準共有では遺産分割未了の状態である時等をあらわします。

つまり、相続人間に争いがある場合等、準共有が長引くと問題が生まれる恐れがあります。

自社株②

(例)  

  株式総数:100株

  父(経営者、被相続人):60株

  長男(後継者、相続人):40株

  他相続人は二男・三男

  ⇒会社法106条により、代表者が決定していない場合は多数決となります。

   そのため、相続発生後の60株が宙に浮いており、

   兄弟3人が同じ力をもつこととなってしまいます。

   その結果、二男・三男が共同し、議決権株式を行使することにより、

   長男が解任されてしまう等の可能性が生まれてしまいます。

 

 

②遺言の重要性

上の例や社外への株式の流出、望ましくない株主の出現を防止するため等、遺言により後継者に「相続させる」とすることが重要です。

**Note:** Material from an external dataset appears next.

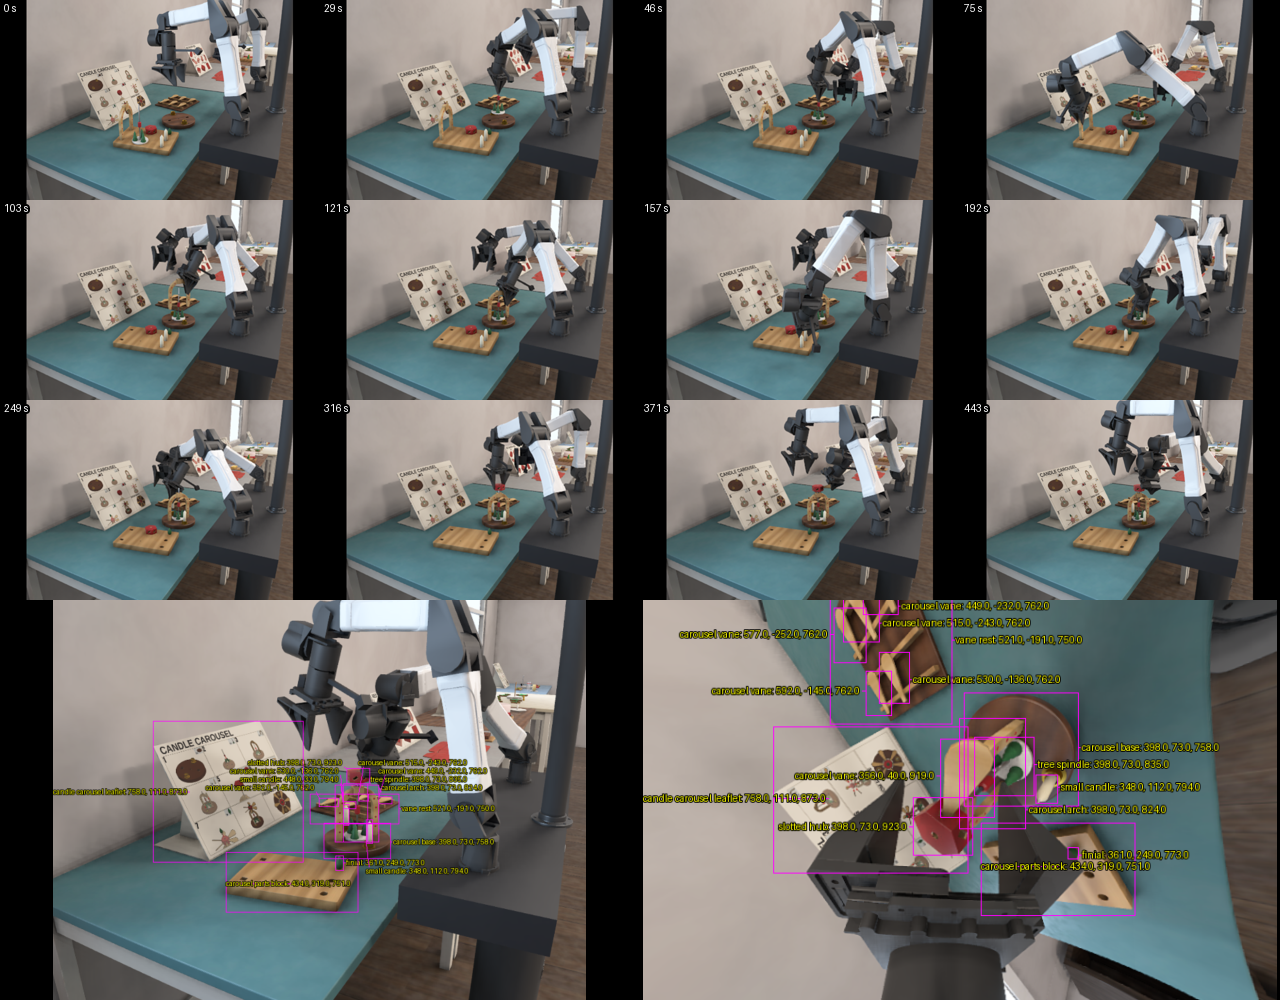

ただし、「特別受益の持ち戻し」、「遺留分」の制度があるため、オールマイティに有効な手段ではありません。

尚、遺留分放棄もありますが、放棄する本人が自ら家庭裁判所に申立てをして許可を受けなければなりません。

放棄の同意したとしても、家庭裁判所による質疑応答等、心理的な抵抗も大きいといえます。

 

 

③後継者に遺留分減殺請求されても十分な資力を持たせる

後継者への生前贈与を株式ではなく現金でする、生命保険を活用し後継者に全額おりるようにする等の対策を取ります。

こうすることにより、遺留分減殺請求を受けたとしてもそれに対応できることとなります。

  

ただし、このような対策が現実的ではない場合、または、自社株を移転しておきたいというニーズの場合、経営承継円滑化法「民法特例」の適用を検討することをおすすめします。